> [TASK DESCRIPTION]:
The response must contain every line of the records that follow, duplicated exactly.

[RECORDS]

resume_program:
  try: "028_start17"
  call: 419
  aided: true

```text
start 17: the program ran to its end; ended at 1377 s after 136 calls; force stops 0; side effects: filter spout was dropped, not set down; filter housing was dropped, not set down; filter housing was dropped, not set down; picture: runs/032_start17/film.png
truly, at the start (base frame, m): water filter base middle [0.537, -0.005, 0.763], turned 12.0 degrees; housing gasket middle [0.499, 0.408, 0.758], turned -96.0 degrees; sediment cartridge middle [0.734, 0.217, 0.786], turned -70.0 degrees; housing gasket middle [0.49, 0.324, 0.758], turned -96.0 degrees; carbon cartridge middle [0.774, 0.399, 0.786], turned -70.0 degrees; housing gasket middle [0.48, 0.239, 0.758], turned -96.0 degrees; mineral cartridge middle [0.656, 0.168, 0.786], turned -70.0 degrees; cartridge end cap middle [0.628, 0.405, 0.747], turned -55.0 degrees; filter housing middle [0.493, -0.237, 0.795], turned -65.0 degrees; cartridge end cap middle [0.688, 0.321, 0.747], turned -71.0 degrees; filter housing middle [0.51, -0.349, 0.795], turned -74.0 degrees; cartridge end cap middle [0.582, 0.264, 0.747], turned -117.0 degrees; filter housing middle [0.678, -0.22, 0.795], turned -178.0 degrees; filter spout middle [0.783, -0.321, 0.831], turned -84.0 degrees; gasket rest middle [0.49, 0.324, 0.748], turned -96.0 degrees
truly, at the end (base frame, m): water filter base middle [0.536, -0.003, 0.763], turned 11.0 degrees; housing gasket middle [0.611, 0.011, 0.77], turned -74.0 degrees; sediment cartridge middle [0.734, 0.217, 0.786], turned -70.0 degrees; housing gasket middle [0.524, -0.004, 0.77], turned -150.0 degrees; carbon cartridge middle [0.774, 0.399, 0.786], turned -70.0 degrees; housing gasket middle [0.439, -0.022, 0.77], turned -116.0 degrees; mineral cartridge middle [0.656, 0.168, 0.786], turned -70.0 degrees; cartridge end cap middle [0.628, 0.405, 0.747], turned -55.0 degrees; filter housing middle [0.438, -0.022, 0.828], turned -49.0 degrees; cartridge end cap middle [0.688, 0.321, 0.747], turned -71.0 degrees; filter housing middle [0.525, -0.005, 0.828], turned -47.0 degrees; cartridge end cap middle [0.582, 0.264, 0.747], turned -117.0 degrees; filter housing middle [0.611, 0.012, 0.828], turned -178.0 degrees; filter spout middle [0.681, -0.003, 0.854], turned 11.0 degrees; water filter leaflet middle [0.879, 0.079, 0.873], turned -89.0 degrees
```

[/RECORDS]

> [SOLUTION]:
resume_program:
  try: "028_start17"
  call: 419
  aided: true

```text
start 17: the program ran to its end; ended at 1377 s after 136 calls; force stops 0; side effects: filter spout was dropped, not set down; filter housing was dropped, not set down; filter housing was dropped, not set down; picture: runs/032_start17/film.png
truly, at the start (base frame, m): water filter base middle [0.537, -0.005, 0.763], turned 12.0 degrees; housing gasket middle [0.499, 0.408, 0.758], turned -96.0 degrees; sediment cartridge middle [0.734, 0.217, 0.786], turned -70.0 degrees; housing gasket middle [0.49, 0.324, 0.758], turned -96.0 degrees; carbon cartridge middle [0.774, 0.399, 0.786], turned -70.0 degrees; housing gasket middle [0.48, 0.239, 0.758], turned -96.0 degrees; mineral cartridge middle [0.656, 0.168, 0.786], turned -70.0 degrees; cartridge end cap middle [0.628, 0.405, 0.747], turned -55.0 degrees; filter housing middle [0.493, -0.237, 0.795], turned -65.0 degrees; cartridge end cap middle [0.688, 0.321, 0.747], turned -71.0 degrees; filter housing middle [0.51, -0.349, 0.795], turned -74.0 degrees; cartridge end cap middle [0.582, 0.264, 0.747], turned -117.0 degrees; filter housing middle [0.678, -0.22, 0.795], turned -178.0 degrees; filter spout middle [0.783, -0.321, 0.831], turned -84.0 degrees; gasket rest middle [0.49, 0.324, 0.748], turned -96.0 degrees
truly, at the end (base frame, m): water filter base middle [0.536, -0.003, 0.763], turned 11.0 degrees; housing gasket middle [0.611, 0.011, 0.77], turned -74.0 degrees; sediment cartridge middle [0.734, 0.217, 0.786], turned -70.0 degrees; housing gasket middle [0.524, -0.004, 0.77], turned -150.0 degrees; carbon cartridge middle [0.774, 0.399, 0.786], turned -70.0 degrees; housing gasket middle [0.439, -0.022, 0.77], turned -116.0 degrees; mineral cartridge middle [0.656, 0.168, 0.786], turned -70.0 degrees; cartridge end cap middle [0.628, 0.405, 0.747], turned -55.0 degrees; filter housing middle [0.438, -0.022, 0.828], turned -49.0 degrees; cartridge end cap middle [0.688, 0.321, 0.747], turned -71.0 degrees; filter housing middle [0.525, -0.005, 0.828], turned -47.0 degrees; cartridge end cap middle [0.582, 0.264, 0.747], turned -117.0 degrees; filter housing middle [0.611, 0.012, 0.828], turned -178.0 degrees; filter spout middle [0.681, -0.003, 0.854], turned 11.0 degrees; water filter leaflet middle [0.879, 0.079, 0.873], turned -89.0 degrees
```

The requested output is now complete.